In August 2020, Sean O’Hagan began a long series of taped conversations with Nick Cave, “a ritual that lasted until next summer,” he writes. This is how the book “Faith, Hope and Pain” was born, which will be published in a few days by the Kleidaritmos publishing house, translated by Vasya Tsanakari. Cave talks about music, religious faith, his – conscious – conservatism, the heroine and, of course, the death of his 15-year-old son Arthur. “Nick’s son Arthur, who died in 2015, is inescapably present throughout the book, sometimes explicitly and always implicitly,” comments O’Hagan, adding: “If this book describes a dramatic transformation, creative and personal, in the face of great personal disaster, he is also overwhelmed with a sense of the insecurity of life.
HM.
– I say that I write all my songs, starting with spiritual longing, because this is my constant state. For me personally, this state is electrified, creative and full of potential.

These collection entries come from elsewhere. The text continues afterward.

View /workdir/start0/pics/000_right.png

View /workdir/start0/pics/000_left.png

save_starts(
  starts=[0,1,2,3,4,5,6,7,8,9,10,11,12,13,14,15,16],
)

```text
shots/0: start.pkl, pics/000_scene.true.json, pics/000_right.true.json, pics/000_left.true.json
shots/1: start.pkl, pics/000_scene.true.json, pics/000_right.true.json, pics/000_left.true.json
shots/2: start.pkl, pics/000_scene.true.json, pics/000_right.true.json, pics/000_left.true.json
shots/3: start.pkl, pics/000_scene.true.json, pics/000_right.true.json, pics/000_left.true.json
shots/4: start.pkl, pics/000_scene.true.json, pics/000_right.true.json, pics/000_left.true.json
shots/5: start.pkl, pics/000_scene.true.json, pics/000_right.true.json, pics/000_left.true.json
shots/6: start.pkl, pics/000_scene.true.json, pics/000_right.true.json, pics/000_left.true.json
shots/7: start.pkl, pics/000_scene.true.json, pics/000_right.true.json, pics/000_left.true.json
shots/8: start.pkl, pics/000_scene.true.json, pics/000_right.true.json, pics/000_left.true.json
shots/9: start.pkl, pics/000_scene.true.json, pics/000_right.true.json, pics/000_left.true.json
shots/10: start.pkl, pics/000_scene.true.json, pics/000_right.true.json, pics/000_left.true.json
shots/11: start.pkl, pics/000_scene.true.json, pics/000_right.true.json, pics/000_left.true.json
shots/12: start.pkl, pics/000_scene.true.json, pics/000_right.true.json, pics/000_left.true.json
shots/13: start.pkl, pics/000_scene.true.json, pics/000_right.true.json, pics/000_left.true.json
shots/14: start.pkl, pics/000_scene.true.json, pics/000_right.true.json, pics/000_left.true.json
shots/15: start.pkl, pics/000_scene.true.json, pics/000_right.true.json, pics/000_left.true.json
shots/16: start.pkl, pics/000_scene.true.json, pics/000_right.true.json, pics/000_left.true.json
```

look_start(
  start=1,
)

Also, more and more of the songs that I have written seem mysterious to me, I can listen to them with awe because I feel personally alienated from them, as if they came from somewhere outside. “Ghosteen” is definitely a record that gives me the feeling that it comes from somewhere outside and expresses something inexpressible. I don’t know how to explain it exactly, Sean, except to say that God is the trauma itself.
“That perhaps mourning can be seen as a state of awakening in which the mourner comes closer than ever to the basic essence of things. Because in mourning you become well acquainted with the idea of mortality. You enter a very dark state and experience pain that you have never experienced before – you reach the limit of torture. I believe there is a transformative quality to this martyrdom. It essentially changes and rebuilds you. This process, of course, is very scary, but over time you return to the world, knowing how vulnerable we are, participating in this human drama. Everything seems so fragile, precious and tense, and the world and the people who live in it, so menacing and at the same time so beautiful. I feel that in this dark state the idea of God becomes more intense or perhaps more essential. I feel that grief and God are intertwined in some way, that when you grieve, you move closer to the veil that separates this world from the next. I allow myself to believe in such things because it makes me feel good. (…)
When you grieve, you long for peace. When Arthur died, there was chaos inside of me, a physical sensation like a roar at the center of my being, and a terrible sense of fear and impending doom. I remember actually feeling it rolling into my body and pouring out of my fingertips. When I was alone with my thoughts, an almost overwhelming feeling swept through my body. I never felt like this before. It was mental torture, but also physical, deeply physical, flattening yourself—an inner cry.
Grief can be seen as a state of awakening in which the grieving person is closer than ever to the fundamental essence of things.
“I meditated for years, but after the accident, I really thought I would never be able to meditate again. I thought that sitting and letting this feeling take over me would be unbearable torture. However, at some point I went up to Arthur’s room, sat on his bed among his things, closed my eyes and began to meditate. I forced myself to do it. And for an infinitesimal moment, I realized that somehow everything could work out. It was like a fleeting light. And then the pain hit again. It was a sign and a major change.
But since you mentioned the feeling of constant disorganization, I thought that after the death of Arthur, an ongoing conversation raged in my head. This was no ordinary internal monologue. It was like talking to your dying self or to death itself.
At that time, the thought that we were all going to die someday became so real that it infected everything, damn it. It seemed to me that everyone could die at any moment.
– Exactly. And for Susie (aka Cave’s wife and Arthur’s mother), this feeling was too extreme. In fact, he believed that everyone would die—and soon. Not that everyone will eventually die, but those we knew will die tomorrow, I know. He plunged into absolute existential anxiety associated with the fact that the lives of all people were in terrible danger. It was heartbreaking.
But somehow, this sense of the presence of death, and the violent resentment that accompanied it, ended up giving us a strangely irresistible energy. Not immediately, but over time. I don’t know how to explain it, it was an action that allowed us to do whatever we wanted. It opened up various possibilities, and out of them poured out a paradoxical, bold force. As if the worst had already happened, and nothing could harm us, and our usual worries were now a luxury. This included freedom. Susie’s return to the world was the most moving experience I have ever seen in my life.
“He seemed to die before my eyes, but eventually returned to the world.
You know, if I have one message that I want to convey, it’s the question people who have lost loved ones ask: Will I ever feel better? The Red Hand Files inbox is filled with letters from people looking for the answer to this awful, lonely question. The answer is yes. We are changing. We are getting better.